A good breeder doesn’t re-home oldies
Because his dogs are his family! The place of a retired dog is the living room, where he can relax and assists with the education of the youngsters. BEWARE of breeders that only have young dogs, always ask to see the oldies. Oldies are also a living warranty of the health of the bloodlines.
A good breeder asks a zillion questions and is always ready to take back a dog of his breeding
He screens possible families for the sake of his puppies because the wellbeing of his puppies is his first priority. Sincere breeders will be a bit hesitant to sell you a puppy until they know more about you, what you are looking for in a dog, and what lifestyle you have in mind for your dog. Having the best interest of the puppy at heart, reputable breeders will take great pains to place puppies properly the first time around. A returned puppy is a traumatic experience for all concerned, so the breeder who is always willing to accept a puppy back will try to make certain that a Golden is the breed for you. If you feel under the great inquisition it’s a good thing!
A good breeder educates the new owner on the breed and on how to manage the puppy
He provides instructions on feeding, training and care; he is always available for advice and support and loves to hear about the life of the dogs he bred.
A good breeder welcomes visitors and the opportunity to be compared to other breeders
He is able to show a clean environment; healthy, well-socialized puppies, adults and oldies, a healthy dam and sire with good temperaments. Should the sire belong to a different person, the breeder still provides the health clearances of the stud dog and all the info pertaining to the stud dog’s kennel. You should avoid:
a) shy, whimpering, fearful puppies
b) puppies with dull coats, crusty or running eyes, signs of diarrhea, rashes or sores on their abdomens
c) signs of neglect, such as lack of water, pans of uneaten food, and dirty conditions
d) a breeder who will sell a puppy under seven weeks of age, as early separation from the dam and littermates can be very detrimental both psychologically and physically.

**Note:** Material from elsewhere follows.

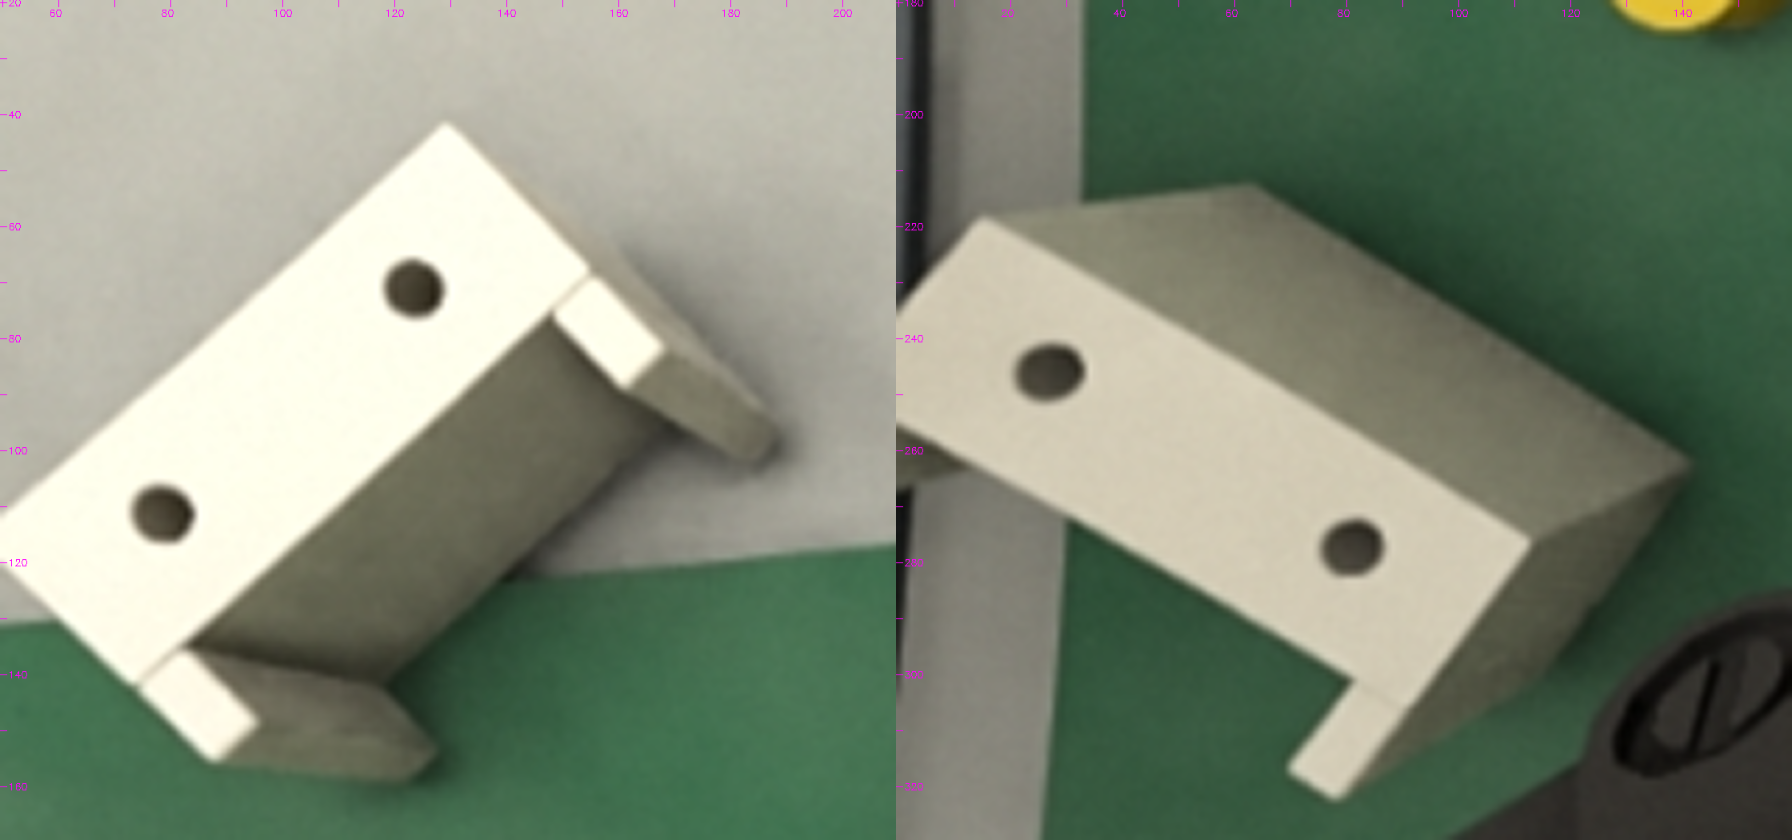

A good breeder gives you references
He provides the names of people who have purchased puppies in the past, the names of other breeders, and the veterinarian who provides care for the breeder's dogs.
A good breeder provide a written contract and/or conditions of sale and a health certificate
The contract should be absolutely explicit and a signed copy should be provided to each party. BEWARE of breeders that can guarantee freedom of health conditions throughout the life of the dog, such a thing CAN’T be guaranteed; breeders are only humans not God.
* “Breeders” that have first, second, third and last choices and sell littermates for different prices.
* ”Breeders” that charge a higher price for the pedigree.
* “Breeders” that sell puppies with pedigrees and puppies without for a lower price. IT’S ILLEGAL!!
* “Breeders” that ask for astronomic prices for puppies.
* “Breeders” that claims their puppies are rare cream English Goldens.
THERE’S NOT SUCH A THING!! The Golden Retriever is ONE breed only, with different types. There is nothing rare or difficult to get. If there must be a difference in price, it should be motivated by the accomplishments of the parents, not certainly on a false rarity claim!
A good breeder doesn’t sell his puppies to a pet shop, nor he ships them, nor he sells through a third party
A good breeder always list detailed information about his dogs on his website. BEWARE of websites where the dog appears only with his family name, and neither the clerances nor the full pedigree are listed!